I must admit as a child walking back and I can remember at dusk times and it used to get a bit dark at times, I would be a little alarmed and I would even consider I would talk to social services about it! (Laughs).

That's what I was thinking, I can't imagine my seven year old son walking through Highfields.

That's right, yes, when I think about it really,
well it was a working class area but an upper class working area. There were people around who were skilled people, shopkeepers, they did a variety of things, it was by no means a rough area at all. If you wanted to get into rough areas, my mother warned me never to cross into the Humberstone Road and get into the Wharf Street area, that was bandit territory, that was bad news, that was a rough area down there.
Certainly there was never any suggestion that one needed to worry at allof actually living in the area.

So were there many crimes being committed?

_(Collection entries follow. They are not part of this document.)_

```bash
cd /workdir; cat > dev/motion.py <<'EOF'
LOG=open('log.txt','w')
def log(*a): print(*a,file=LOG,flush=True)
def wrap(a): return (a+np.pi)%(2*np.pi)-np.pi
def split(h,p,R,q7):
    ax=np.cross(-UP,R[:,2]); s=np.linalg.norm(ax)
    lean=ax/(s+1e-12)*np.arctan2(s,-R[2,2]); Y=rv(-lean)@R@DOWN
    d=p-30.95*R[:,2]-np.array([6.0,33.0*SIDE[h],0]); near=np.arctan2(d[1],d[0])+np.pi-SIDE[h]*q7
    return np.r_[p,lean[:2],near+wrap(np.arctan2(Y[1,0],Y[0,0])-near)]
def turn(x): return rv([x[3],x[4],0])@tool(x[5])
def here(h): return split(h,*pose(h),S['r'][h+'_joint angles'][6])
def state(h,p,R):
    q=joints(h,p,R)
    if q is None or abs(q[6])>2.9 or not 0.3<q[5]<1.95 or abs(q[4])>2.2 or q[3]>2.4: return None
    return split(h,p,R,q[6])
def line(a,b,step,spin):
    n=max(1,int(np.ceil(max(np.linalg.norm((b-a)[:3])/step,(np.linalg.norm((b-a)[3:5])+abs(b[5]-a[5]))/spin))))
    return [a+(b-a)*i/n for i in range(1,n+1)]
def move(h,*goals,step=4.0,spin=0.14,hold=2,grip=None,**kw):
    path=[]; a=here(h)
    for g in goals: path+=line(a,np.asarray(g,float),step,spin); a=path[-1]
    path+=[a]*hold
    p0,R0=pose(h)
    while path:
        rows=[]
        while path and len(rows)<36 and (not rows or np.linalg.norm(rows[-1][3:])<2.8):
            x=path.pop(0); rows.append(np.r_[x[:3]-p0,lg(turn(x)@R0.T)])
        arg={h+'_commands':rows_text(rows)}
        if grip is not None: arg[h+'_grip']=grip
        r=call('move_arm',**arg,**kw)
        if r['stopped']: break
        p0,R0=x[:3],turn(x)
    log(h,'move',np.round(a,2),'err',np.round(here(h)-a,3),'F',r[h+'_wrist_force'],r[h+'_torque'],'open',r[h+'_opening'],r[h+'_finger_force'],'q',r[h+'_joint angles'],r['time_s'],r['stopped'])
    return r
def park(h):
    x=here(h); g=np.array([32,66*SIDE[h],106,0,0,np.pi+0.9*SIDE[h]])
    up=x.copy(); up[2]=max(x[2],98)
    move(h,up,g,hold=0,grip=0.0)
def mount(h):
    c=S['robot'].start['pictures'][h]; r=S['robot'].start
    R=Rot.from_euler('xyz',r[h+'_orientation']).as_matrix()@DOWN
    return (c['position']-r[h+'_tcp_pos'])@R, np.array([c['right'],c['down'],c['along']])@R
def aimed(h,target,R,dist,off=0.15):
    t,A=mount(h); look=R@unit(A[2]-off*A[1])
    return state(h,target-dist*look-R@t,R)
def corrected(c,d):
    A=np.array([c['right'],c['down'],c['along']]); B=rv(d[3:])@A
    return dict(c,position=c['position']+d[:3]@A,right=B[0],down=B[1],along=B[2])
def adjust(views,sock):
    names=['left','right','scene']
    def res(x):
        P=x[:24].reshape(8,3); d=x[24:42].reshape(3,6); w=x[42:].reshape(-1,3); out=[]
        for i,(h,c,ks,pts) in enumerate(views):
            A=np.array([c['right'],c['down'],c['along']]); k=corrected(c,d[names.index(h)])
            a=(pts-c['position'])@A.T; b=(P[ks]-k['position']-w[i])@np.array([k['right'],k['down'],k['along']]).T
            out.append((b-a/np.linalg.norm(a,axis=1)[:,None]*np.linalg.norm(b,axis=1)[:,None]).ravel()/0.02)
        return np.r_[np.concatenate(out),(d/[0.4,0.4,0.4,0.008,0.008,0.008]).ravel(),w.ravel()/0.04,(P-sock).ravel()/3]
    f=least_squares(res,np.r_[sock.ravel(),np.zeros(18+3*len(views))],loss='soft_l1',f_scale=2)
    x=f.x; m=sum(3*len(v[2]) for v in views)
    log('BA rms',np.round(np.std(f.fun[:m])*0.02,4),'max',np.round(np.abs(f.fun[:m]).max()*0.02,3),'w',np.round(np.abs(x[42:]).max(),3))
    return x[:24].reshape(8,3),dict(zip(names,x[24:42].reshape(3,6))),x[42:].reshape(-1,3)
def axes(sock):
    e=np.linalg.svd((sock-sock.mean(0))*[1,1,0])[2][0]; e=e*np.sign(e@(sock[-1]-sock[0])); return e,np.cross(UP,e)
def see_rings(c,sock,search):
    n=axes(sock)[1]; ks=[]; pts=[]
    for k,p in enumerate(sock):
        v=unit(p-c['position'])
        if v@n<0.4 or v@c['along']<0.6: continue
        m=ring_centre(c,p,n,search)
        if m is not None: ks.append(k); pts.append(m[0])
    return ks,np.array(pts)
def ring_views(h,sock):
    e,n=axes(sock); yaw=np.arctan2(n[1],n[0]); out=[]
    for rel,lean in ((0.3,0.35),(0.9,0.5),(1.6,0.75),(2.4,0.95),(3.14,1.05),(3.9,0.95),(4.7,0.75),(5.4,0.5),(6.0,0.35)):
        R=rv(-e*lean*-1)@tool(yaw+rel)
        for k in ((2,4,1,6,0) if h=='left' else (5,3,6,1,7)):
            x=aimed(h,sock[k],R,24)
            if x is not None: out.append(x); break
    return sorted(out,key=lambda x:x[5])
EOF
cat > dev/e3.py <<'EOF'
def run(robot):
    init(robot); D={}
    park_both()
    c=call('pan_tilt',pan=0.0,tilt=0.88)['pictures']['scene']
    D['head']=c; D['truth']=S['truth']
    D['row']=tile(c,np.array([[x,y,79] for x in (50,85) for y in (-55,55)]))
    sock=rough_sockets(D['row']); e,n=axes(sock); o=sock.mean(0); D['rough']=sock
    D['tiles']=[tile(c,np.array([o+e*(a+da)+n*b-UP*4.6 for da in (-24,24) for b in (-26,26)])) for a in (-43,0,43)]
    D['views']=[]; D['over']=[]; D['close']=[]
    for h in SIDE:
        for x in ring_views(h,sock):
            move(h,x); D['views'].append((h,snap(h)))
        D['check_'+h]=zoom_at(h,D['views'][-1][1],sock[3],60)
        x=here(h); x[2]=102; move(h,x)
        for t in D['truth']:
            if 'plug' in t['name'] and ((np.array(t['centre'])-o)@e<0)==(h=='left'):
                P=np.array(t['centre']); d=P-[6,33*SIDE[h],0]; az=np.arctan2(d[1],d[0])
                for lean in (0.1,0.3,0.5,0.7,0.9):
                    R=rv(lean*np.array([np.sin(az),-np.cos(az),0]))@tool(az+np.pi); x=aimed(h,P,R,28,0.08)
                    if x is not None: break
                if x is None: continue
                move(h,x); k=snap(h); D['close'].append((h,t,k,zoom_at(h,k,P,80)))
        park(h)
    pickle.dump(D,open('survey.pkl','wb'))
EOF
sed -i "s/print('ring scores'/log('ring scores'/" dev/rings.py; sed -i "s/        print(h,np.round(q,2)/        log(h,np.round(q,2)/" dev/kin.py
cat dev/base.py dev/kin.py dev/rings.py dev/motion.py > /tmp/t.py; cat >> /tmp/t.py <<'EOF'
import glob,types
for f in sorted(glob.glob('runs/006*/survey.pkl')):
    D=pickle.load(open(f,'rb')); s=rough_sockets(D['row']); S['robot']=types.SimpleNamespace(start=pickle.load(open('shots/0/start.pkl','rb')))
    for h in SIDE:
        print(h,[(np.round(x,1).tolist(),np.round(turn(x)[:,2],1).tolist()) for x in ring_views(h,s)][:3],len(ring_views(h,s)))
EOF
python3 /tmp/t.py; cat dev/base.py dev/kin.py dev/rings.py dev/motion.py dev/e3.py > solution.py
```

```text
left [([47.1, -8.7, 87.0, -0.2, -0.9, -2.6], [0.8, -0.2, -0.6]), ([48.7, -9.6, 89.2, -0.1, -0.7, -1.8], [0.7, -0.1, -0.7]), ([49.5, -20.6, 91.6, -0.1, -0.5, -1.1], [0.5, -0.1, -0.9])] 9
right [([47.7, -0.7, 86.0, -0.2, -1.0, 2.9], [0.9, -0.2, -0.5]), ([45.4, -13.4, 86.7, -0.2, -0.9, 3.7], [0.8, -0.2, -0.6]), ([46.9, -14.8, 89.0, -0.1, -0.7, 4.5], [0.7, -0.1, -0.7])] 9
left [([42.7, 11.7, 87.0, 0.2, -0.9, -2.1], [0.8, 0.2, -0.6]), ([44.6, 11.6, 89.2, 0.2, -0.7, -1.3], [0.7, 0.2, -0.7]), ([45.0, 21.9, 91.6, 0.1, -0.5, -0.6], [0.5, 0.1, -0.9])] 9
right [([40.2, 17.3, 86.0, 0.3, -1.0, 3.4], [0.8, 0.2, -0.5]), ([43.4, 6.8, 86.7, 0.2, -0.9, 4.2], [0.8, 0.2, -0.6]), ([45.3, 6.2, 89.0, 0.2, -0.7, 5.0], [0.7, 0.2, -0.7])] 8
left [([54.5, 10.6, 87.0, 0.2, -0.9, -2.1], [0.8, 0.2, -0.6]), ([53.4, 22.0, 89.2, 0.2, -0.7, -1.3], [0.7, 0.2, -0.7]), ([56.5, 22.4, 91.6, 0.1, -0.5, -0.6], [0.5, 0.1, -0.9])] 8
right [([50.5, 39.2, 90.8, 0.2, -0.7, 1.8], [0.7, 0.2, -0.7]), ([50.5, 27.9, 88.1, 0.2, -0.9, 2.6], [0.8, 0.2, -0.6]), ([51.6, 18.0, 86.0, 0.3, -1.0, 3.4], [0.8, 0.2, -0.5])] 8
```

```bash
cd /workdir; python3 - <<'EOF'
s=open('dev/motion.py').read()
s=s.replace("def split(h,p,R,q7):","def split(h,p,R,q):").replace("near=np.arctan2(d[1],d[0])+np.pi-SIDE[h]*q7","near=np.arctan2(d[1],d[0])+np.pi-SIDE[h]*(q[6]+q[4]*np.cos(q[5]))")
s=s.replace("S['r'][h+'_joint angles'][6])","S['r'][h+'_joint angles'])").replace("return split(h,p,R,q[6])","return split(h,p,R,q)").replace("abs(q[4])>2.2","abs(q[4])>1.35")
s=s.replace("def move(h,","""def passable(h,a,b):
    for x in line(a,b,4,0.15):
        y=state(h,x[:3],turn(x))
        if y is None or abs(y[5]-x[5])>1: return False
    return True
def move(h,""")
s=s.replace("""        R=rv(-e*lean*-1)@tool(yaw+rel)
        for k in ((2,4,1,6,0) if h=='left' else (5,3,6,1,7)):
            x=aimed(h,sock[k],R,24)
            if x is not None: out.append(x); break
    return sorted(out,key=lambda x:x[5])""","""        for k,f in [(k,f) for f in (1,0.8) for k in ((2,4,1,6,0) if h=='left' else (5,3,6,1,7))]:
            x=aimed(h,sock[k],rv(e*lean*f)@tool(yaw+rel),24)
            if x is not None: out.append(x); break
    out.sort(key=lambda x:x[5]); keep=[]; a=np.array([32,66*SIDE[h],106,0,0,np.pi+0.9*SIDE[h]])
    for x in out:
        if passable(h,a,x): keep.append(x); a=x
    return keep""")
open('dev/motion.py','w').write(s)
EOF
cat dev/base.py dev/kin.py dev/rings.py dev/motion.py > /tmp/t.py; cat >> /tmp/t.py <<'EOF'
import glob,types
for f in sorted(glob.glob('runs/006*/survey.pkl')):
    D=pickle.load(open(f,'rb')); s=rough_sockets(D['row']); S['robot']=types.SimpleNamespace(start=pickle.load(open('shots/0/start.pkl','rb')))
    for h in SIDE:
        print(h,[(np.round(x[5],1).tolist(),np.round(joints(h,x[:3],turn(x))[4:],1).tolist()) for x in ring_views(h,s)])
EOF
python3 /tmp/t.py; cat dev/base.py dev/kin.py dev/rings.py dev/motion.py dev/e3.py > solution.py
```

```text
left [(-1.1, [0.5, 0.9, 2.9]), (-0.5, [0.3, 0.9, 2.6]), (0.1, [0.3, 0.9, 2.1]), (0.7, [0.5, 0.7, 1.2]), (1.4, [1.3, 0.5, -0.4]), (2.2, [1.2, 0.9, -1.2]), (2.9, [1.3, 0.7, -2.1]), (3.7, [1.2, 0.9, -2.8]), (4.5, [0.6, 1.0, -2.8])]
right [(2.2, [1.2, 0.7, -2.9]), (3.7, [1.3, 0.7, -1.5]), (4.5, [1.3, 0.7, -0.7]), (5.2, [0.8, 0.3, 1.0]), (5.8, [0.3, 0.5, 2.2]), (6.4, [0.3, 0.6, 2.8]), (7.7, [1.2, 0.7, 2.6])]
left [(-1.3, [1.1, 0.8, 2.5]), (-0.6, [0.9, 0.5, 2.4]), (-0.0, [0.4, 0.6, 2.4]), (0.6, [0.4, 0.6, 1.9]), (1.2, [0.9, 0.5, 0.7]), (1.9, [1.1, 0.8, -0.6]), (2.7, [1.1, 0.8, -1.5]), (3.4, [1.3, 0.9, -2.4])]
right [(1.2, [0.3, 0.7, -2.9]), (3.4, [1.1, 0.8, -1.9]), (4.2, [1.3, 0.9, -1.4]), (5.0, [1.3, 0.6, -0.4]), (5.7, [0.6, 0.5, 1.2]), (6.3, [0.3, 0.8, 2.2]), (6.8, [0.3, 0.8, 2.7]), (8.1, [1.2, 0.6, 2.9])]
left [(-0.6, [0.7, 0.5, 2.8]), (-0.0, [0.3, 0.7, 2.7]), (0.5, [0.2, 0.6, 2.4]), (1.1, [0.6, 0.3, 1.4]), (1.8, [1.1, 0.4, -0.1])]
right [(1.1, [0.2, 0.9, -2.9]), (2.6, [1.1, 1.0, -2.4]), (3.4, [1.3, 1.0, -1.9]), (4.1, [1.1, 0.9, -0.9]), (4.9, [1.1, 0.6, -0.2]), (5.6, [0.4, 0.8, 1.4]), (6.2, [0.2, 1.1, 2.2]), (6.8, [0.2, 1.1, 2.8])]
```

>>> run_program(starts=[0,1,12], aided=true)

Again, I suppose the honest thing to say is that I can't recollect there being major crime as a problem, I mean this as a schoolboy, a young schoolboy and I wasn't so well read with the mercury and knew every little thing that was going on.
My mother and father had a very relaxed way of managing the house, I mean they wouldn't ever lock things up at all, they were very trusting and I assume this trust was how they had developed through the thirties and the forties probably, living in Highfields had had no great major worry about security. There was certainly in the time that I lived here, there was never a break in to the house at all whilst we lived here, no break ins into the dispensary at all, nothing at all, no
.


Can you remember the local bobbies doing the beat?

I can never recollect seeing a local policeman walking around. As I say the only contact I had with police was when I tried to walk off to Blaby from Stoneygate when I was about seven they picked me up in a black mariah and brought me home and I remember vividly standing in the landing in the house and I think it was a sergeant saying to me "and you won't do that again then son!"